Accordingly, the burden shifts back to Ms. McDaniel to show that Secretary Azar's proffered explanation is pretextual. See id. (citing Hammer, 383 F.3d at 724). Ms. McDaniel makes several arguments the Court interprets as attempts to show that the proffered explanation is pretextual. Ms. McDaniel argues that a material question of fact exists regarding Ms. Chen's answer to two qualifying questions for the GS-13 Interdisciplinary Scientist position: Question 12, which asked whether the applicant "[a]ssists in the determination of the annual budget, personnel[,] and instrumentation requirements for all projects," and Question 18, which asked whether the applicant "[a]ssists in the preparation of budgetary reports, to determine the need for resources, such as supplies, equipment[,] and personnel required to meet the needs of the organization" (Dkt. No. 12, at 1). Ms. McDaniel notes that Ms. Chen testified in her deposition that she does not have experience in tracking division budgets, so Ms. McDaniel argues that Ms. Chen's responses to those two questions will demonstrate either that "she was less than truthful on the application" or that "the application itself demonstrated she was not fit for the position" (Dkt. Nos. 12, at 1-2; 12-1, at 2). Additionally, Ms. McDaniel argues that next-generation sequencing should not have been a factor in the selection for the position because that skill was not listed in the job announcement as being required and that, assuming next-generation sequencing was a valid skill to consider, Dr. Heflich failed to consult any next-generation sequencing experts when he selected based on in part on this criteria (Dkt. Nos. 7-5, at 22-29; 12, at 2).

Ms. McDaniel argues that the qualifications Dr. Heflich points out as the basis for selecting Ms. Chen are due to nepotism since Ms. Chen has worked for her husband, Dr. Tao Chen, during much of her time at NCTR (Dkt.
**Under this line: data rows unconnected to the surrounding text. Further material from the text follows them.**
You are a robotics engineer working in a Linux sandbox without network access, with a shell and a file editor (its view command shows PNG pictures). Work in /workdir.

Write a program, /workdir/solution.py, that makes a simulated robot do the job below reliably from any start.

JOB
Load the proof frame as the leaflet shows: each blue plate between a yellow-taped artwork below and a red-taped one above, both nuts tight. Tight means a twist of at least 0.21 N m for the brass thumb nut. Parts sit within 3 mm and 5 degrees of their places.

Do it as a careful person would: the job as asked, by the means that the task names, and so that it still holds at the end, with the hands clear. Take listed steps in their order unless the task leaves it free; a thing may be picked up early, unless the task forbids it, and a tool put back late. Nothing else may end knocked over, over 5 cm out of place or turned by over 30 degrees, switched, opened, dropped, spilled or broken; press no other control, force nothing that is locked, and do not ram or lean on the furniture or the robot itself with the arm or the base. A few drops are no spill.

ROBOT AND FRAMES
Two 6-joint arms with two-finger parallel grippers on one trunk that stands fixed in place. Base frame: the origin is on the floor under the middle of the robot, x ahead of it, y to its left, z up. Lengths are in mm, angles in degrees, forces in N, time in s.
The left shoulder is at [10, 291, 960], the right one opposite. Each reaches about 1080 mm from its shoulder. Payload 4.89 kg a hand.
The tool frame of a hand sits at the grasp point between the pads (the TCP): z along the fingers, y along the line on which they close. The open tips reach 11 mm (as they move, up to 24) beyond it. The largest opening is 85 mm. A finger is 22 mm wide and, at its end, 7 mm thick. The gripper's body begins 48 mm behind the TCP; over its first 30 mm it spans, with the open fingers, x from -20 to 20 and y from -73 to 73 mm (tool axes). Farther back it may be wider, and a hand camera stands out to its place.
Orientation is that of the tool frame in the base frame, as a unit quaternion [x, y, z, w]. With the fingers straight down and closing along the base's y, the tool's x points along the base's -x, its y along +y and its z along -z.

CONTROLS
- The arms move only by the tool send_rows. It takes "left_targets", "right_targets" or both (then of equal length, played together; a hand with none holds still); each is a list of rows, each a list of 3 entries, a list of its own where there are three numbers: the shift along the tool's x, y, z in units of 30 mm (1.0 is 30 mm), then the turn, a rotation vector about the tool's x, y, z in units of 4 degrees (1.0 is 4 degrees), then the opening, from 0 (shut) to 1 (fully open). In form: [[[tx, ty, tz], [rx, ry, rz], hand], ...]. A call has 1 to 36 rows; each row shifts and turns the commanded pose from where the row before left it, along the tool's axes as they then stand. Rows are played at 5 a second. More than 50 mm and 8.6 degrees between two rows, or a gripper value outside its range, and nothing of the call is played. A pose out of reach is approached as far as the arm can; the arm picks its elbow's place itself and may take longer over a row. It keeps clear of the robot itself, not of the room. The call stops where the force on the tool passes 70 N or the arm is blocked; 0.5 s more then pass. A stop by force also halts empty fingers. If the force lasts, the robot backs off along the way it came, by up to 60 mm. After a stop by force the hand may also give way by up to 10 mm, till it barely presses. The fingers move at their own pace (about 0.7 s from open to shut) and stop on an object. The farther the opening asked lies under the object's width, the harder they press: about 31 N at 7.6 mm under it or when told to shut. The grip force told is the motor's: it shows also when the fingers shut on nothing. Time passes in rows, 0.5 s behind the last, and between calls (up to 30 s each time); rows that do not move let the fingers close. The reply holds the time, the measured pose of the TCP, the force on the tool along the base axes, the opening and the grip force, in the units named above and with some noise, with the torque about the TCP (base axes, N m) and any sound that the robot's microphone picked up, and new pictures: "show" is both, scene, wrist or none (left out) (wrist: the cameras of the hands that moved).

No. 12, at 2-3). Ms. McDaniel claims that Ms. Chen received preferential treatment from this arrangement and then received an additional promotion as a result of this favorable treatment (Id., at 3). Ms. McDaniel cites no legal authority to support her assertion that nepotism by virtue of marriage should factor into this Court's discrimination analysis.

Ms. McDaniel also alleges that Dr. Heflich did not look at anyone's application package in hiring for the GS-13 Interdisciplinary Scientist position and just received a selection form from Human Resources with Ms. Ying's name on it to sign but cites no record evidence to support her claim (Dkt. No. 11, at 1). In addition, Ms. McDaniel asserts that Dr. Heflich has had three additional discrimination cases against him "due to Asian female preference" but cites no record evidence to support her claim (Id., at 2).

Viewing the record evidence in the light most favorable to Ms. McDaniel, the Court finds that no reasonable juror could conclude on the record evidence before the Court, even construing all reasonable inferences in favor of Ms. McDaniel, that Ms. McDaniel has met her burden to show that Secretary Azar's proffered explanation is pretextual. In particular, Ms. McDaniel does not show that Ms. Chen was a "less qualified applicant." Torgerson, 643 F.3d at 1049. The Court has reviewed the curriculum vitae for Ms. McDaniel and Ms. Chen, and "a comparative analysis of the qualifications" of both Ms. McDaniel and Ms. Chen shows that Ms. Chen was at least as qualified as Ms. McDaniel (Dkt. Nos. 7-12; 7-13). See Chock, 113 F.3d at 864. Both Ms. McDaniel and Ms. Chen were GS-12 Biologists in DGMT (Id.). Ms. McDaniel has a Bachelor of Arts with a major in Psychology, and Ms. McDaniel earned a Master of Regulatory Science degree in 2016 while employed at NCTR (Dkt. No. 7-12, at 1-2). Ms. Chen has a Bachelor of Science with a major in Biology and a Master of Science in Cell and Molecular Biology (Dkt. No. 7-13, at 1). Ms. Chen worked as an Instructor and an Associate Professor at the University of Science & Technology of China from 1985 to 1993 (Id.). From 1993 to 2000, Ms. Chen worked as a Research Associate at several universities in the United States (Id.). From 2000 to September 2008, Ms. Chen worked as a Research Associate at the Arkansas Children's Nutrition Center and the Department of Physiology and Biophysics at the University of Arkansas for Medical Sciences (Id.). In that position, Ms. Chen worked as a senior technician in molecular biology (Dkt. No. 7, at 3-4). Ms. Chen was hired by NCTR-DGMT as a Biologist, GS-12, in September 2008 (Dkt. Nos. 7, at 4; 7-13, at 1). At the time the GS-13 Interdisciplinary Scientist position was announced, Ms. Chen's accomplishments at NCTR included: establishment of a molecular biological laboratory; development of microarray and PCR technologies for analysis of gene expression and microRNA expression; performing DNA sequencing analysis for various types of mutations; developing a cytokine-related inflammatory assay; and establishing next-generation sequencing technology for analysis of mutations (Dkt. Nos. 6, at 5-6; 7-13, at 11-12).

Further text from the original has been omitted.